The people doing the exploring and the people doing the policy making aren’t always the same people. How many people at the IRS? How many people in the administration? Do you really think it is possible for everyone one of them to have exactly the same plan?

It depends on the sources – who is the source for the first report, and who is the source for the second report? I suspect they don’t even know each other.

Anonymous Coward says:

“Of course, it’s not clear why it was even explored late last week as a possibility if the administration is so against the idea.”

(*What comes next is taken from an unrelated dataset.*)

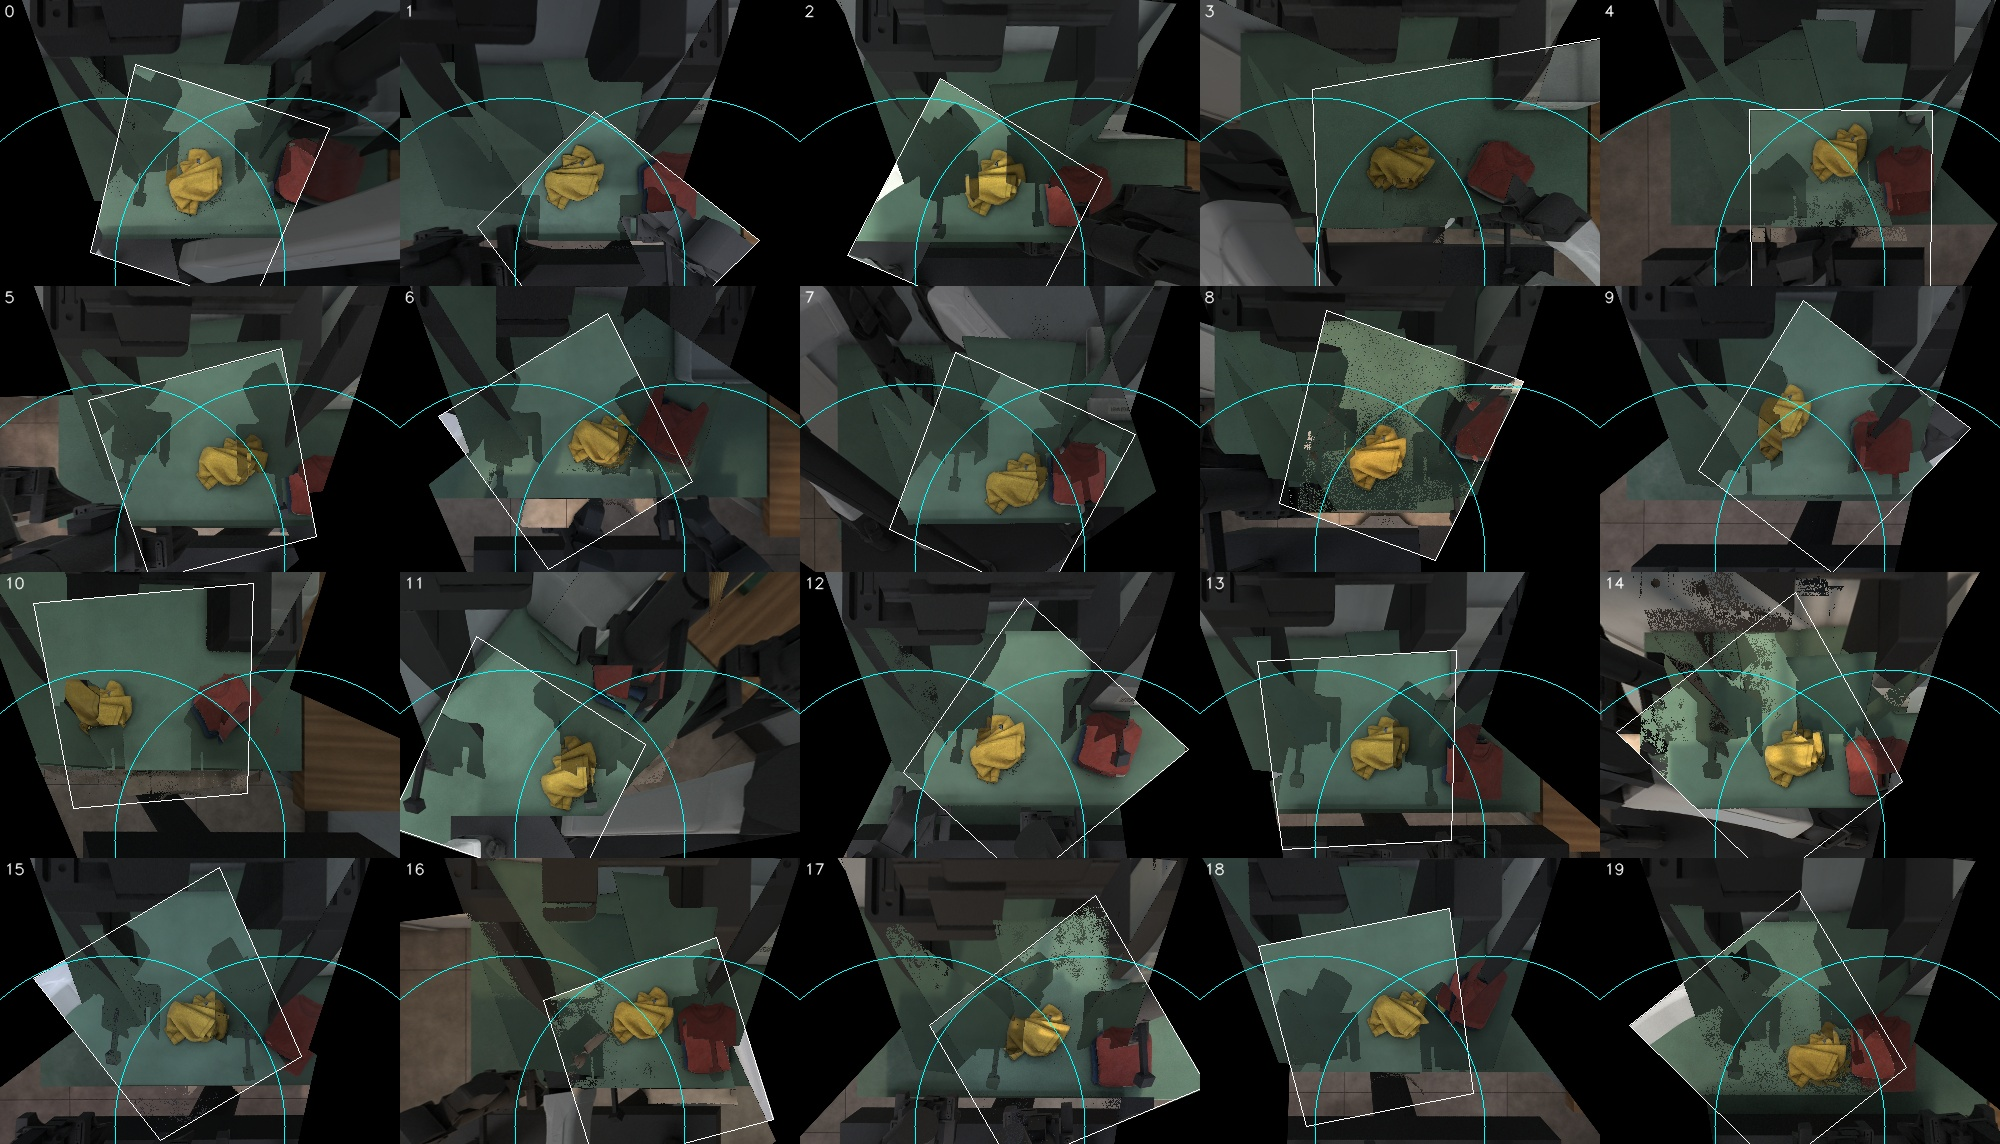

It is the IRS’s job to enforce the laws that congress tells it to enforce. However, it’s Congresses job not to pass stupid laws like this. If Congress does pass a stupid law then blame congress, not the IRS. I’m not saying I agree with this law, just that it’s congress to blame for passing it.

Anonymous Coward says:

Re: Not enforced for twenty years .....

All of this stems from a 1989 law, which mandated that workers who use company-provided cell phones for personal calls count the value of those calls–i.e. that portion of the bill–as income, and then pay taxes on that income. However, employers and their employees have long ignored the rule.

Josh Anyan says:

The Reasonable Answer

I read in another article about this same issue that the IRS wasn’t investigating to get more tax money, but to investigate the situation more since everyone has been ignoring this law (including the IRS) and see if it made sense to push for the law to be repealed.
For once our government is proactive about repealing unneeded laws.

taoareyou says:

Do the math

Most business phones are on unlimited plans or shared plans that have an enormous amount of packaged minutes. Attempting to even assign a value to calls would not be a standardized process. If I make 1 hour of personal calls on my AT&T unlimited call plan, what percentage of the bill does that amount to? 10%? What if I make 20 hours of calls? The bill is the same.

Anonymous Coward says:

I still remember when my boss would bring lists of long-distance calls around and anyone who couldn’t justify a particular call as business-related had to pony up, even if it was ten cents. My boss rarely hit me up since I made so many calls to vendors and contractors than any personal calls I made got lost in the shuffle.

I once worked for a company that gave each employee a PIN number for making long-distance calls. the day I started my manager gave me hers since the PINs came from corporate and took several weeks to assign them. I used her PIN the ENTIRE time I worked there and she never once asked me about any calls I made, and since she was a manager nobody was going to question any of her calls.

Gene Cavanaugh (profile) says:

IRS and taxing cell phones

My understanding from the various sites is that the IRS position was reported incorrectly.
Are we saying professional journalists are often wrong, but bloggers are “often wrong but never in doubt?”
Personally, I buy the “reported the IRS position incorrectly” version. Nothing against bloggers (I love the TechDirt blog, in spite of the obsession with leisure time problems (ie, the entertainment industry) – read, relatively unimportant stuff. to the detriment of things that are actually important), but hey, it isn’t just professional journalists that are human – live with it, bloggers!